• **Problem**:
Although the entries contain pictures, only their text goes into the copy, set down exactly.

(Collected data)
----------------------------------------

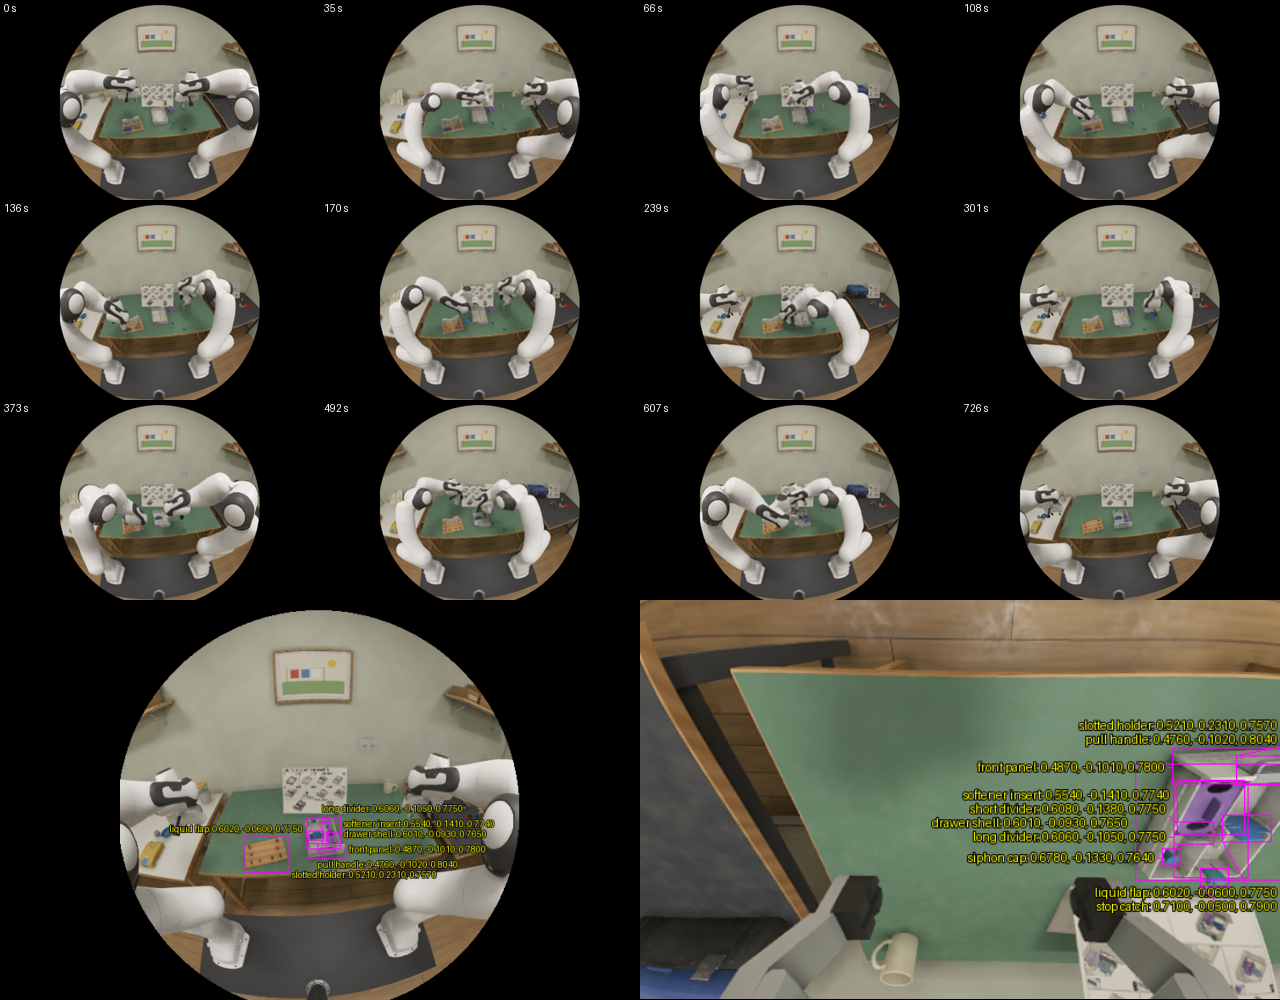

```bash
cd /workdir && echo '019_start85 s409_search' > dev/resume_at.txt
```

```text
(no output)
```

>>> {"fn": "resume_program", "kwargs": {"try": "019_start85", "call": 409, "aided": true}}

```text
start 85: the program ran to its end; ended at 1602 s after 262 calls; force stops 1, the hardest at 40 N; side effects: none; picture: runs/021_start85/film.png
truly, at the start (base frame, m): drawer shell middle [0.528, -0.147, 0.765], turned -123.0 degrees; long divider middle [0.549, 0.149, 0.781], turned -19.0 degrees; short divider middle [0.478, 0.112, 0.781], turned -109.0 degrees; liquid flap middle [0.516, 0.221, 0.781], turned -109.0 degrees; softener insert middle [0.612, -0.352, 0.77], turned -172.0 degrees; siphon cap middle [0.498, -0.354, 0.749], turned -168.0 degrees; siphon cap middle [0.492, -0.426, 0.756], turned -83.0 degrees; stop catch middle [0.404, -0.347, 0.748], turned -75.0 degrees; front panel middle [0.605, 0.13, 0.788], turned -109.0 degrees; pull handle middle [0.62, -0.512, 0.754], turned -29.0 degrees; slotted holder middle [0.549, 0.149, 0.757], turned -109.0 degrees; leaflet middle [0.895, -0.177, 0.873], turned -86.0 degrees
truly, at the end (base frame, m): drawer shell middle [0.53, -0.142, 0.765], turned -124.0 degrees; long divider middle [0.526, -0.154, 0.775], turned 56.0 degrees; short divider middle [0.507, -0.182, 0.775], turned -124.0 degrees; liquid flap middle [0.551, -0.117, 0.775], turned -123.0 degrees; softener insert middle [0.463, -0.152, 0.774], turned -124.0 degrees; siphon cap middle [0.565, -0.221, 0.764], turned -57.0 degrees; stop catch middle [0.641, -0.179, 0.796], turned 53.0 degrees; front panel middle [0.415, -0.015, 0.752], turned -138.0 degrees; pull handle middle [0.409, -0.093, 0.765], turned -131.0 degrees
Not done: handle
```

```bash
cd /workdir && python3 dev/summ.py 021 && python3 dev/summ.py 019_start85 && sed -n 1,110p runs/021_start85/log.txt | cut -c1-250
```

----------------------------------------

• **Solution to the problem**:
```bash
cd /workdir && echo '019_start85 s409_search' > dev/resume_at.txt
```

```text
(no output)
```

>>> {"fn": "resume_program", "kwargs": {"try": "019_start85", "call": 409, "aided": true}}

```text
start 85: the program ran to its end; ended at 1602 s after 262 calls; force stops 1, the hardest at 40 N; side effects: none; picture: runs/021_start85/film.png
truly, at the start (base frame, m): drawer shell middle [0.528, -0.147, 0.765], turned -123.0 degrees; long divider middle [0.549, 0.149, 0.781], turned -19.0 degrees; short divider middle [0.478, 0.112, 0.781], turned -109.0 degrees; liquid flap middle [0.516, 0.221, 0.781], turned -109.0 degrees; softener insert middle [0.612, -0.352, 0.77], turned -172.0 degrees; siphon cap middle [0.498, -0.354, 0.749], turned -168.0 degrees; siphon cap middle [0.492, -0.426, 0.756], turned -83.0 degrees; stop catch middle [0.404, -0.347, 0.748], turned -75.0 degrees; front panel middle [0.605, 0.13, 0.788], turned -109.0 degrees; pull handle middle [0.62, -0.512, 0.754], turned -29.0 degrees; slotted holder middle [0.549, 0.149, 0.757], turned -109.0 degrees; leaflet middle [0.895, -0.177, 0.873], turned -86.0 degrees
truly, at the end (base frame, m): drawer shell middle [0.53, -0.142, 0.765], turned -124.0 degrees; long divider middle [0.526, -0.154, 0.775], turned 56.0 degrees; short divider middle [0.507, -0.182, 0.775], turned -124.0 degrees; liquid flap middle [0.551, -0.117, 0.775], turned -123.0 degrees; softener insert middle [0.463, -0.152, 0.774], turned -124.0 degrees; siphon cap middle [0.565, -0.221, 0.764], turned -57.0 degrees; stop catch middle [0.641, -0.179, 0.796], turned 53.0 degrees; front panel middle [0.415, -0.015, 0.752], turned -138.0 degrees; pull handle middle [0.409, -0.093, 0.765], turned -131.0 degrees
Not done: handle
```

```bash
cd /workdir && python3 dev/summ.py 021 && python3 dev/summ.py 019_start85 && sed -n 1,110p runs/021_start85/log.txt | cut -c1-250
```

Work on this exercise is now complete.